Portrait Helga Arias zVg Helga Arias

 

Hours of video calls

Helga Arias had actually planned a longer stay in the USA; the International Contemporary Ensemble (ICE), an artists’ collective from New York, having invited her as composer in residence. But she had to stay in Europe because of the pandemic and the ICE‘s musicians in New York were also isolated and could not rehearse because of the lockdown. This standstill triggeerd creative energies in Helga Arias though and so the work I see you for amplified string quartet and live video was created and premiered at the opening concert of the SONIC MATTER Festival in Zurich in December 2021.

As real encounters as well as planned collective forms of work were not possible, Helga Arias brought the ensemble together through video call. First connecting individually with each member, recording sounds and tones for hours, but also having conversations about art, taste, music and mental states. She assembled audio-visual material and then distributed it among the quartet’s members. Bringing them together, even though everyone was stuck at home. An artificial, but also artful form of communication.

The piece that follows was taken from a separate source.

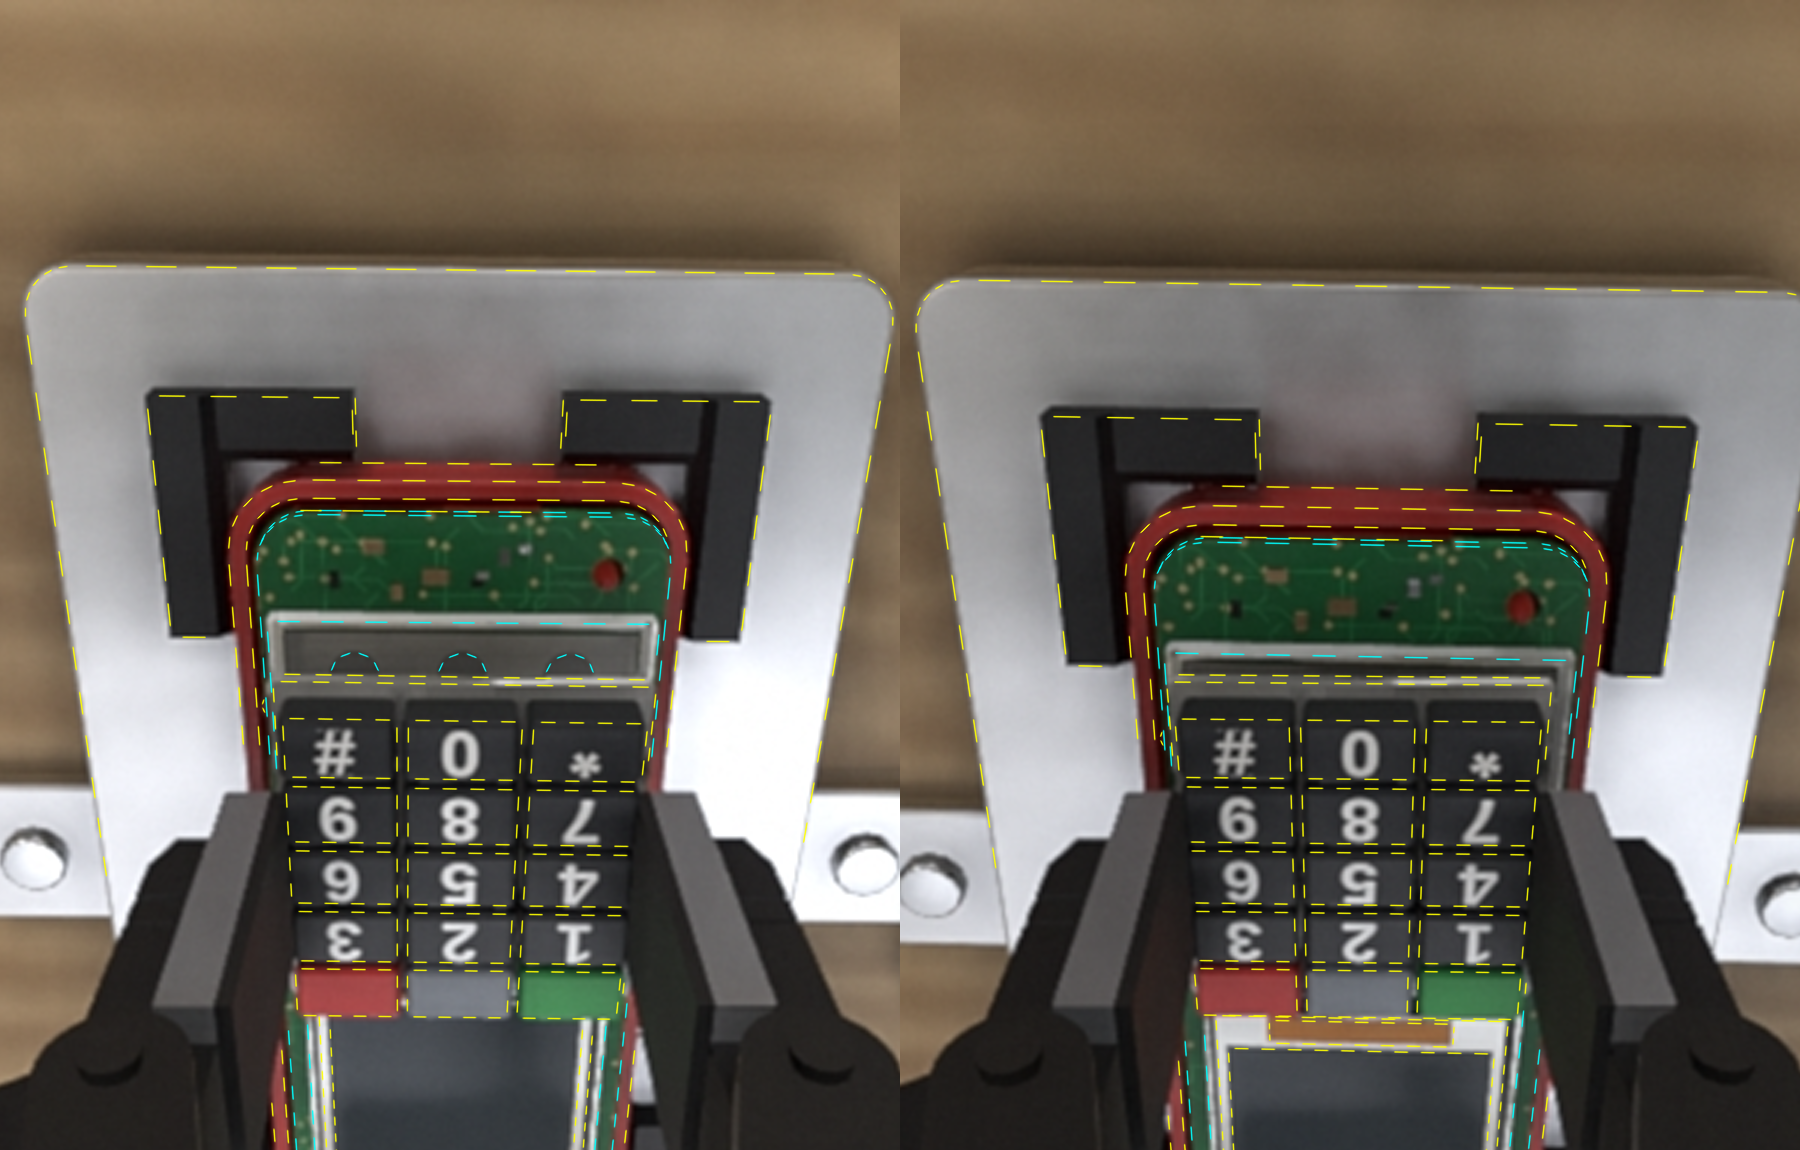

It was only a few hours before the premiere in Zurich that the composer and the quartet finally met in person and were able to assemble the virtually created video and score of I see you on. During the pandemic, a creative and different model of collaboration emerged, one in which all participants, both composer and players, are artistically involved on an equal level.

 

Helga Arias, I see you, International Contemporary Ensemble, UA Festival Sonic Matter Zürich, 2.12.2021 / Sound-recording: Eigenproduktion SRG/SSR

 

Intoxicated by stimuli

Helga Arias is sensitive and modern, observing everything without ever ignoring the world, including the virtual world of digital media, when composing: Hatespeech, Me Too debates and Fake News are elements of her music. “Contact with society is very important to me,” she explains, “it’s called contemporary music, so it has to be contemporary. What happens in the world also has an effect on my musical ideas.”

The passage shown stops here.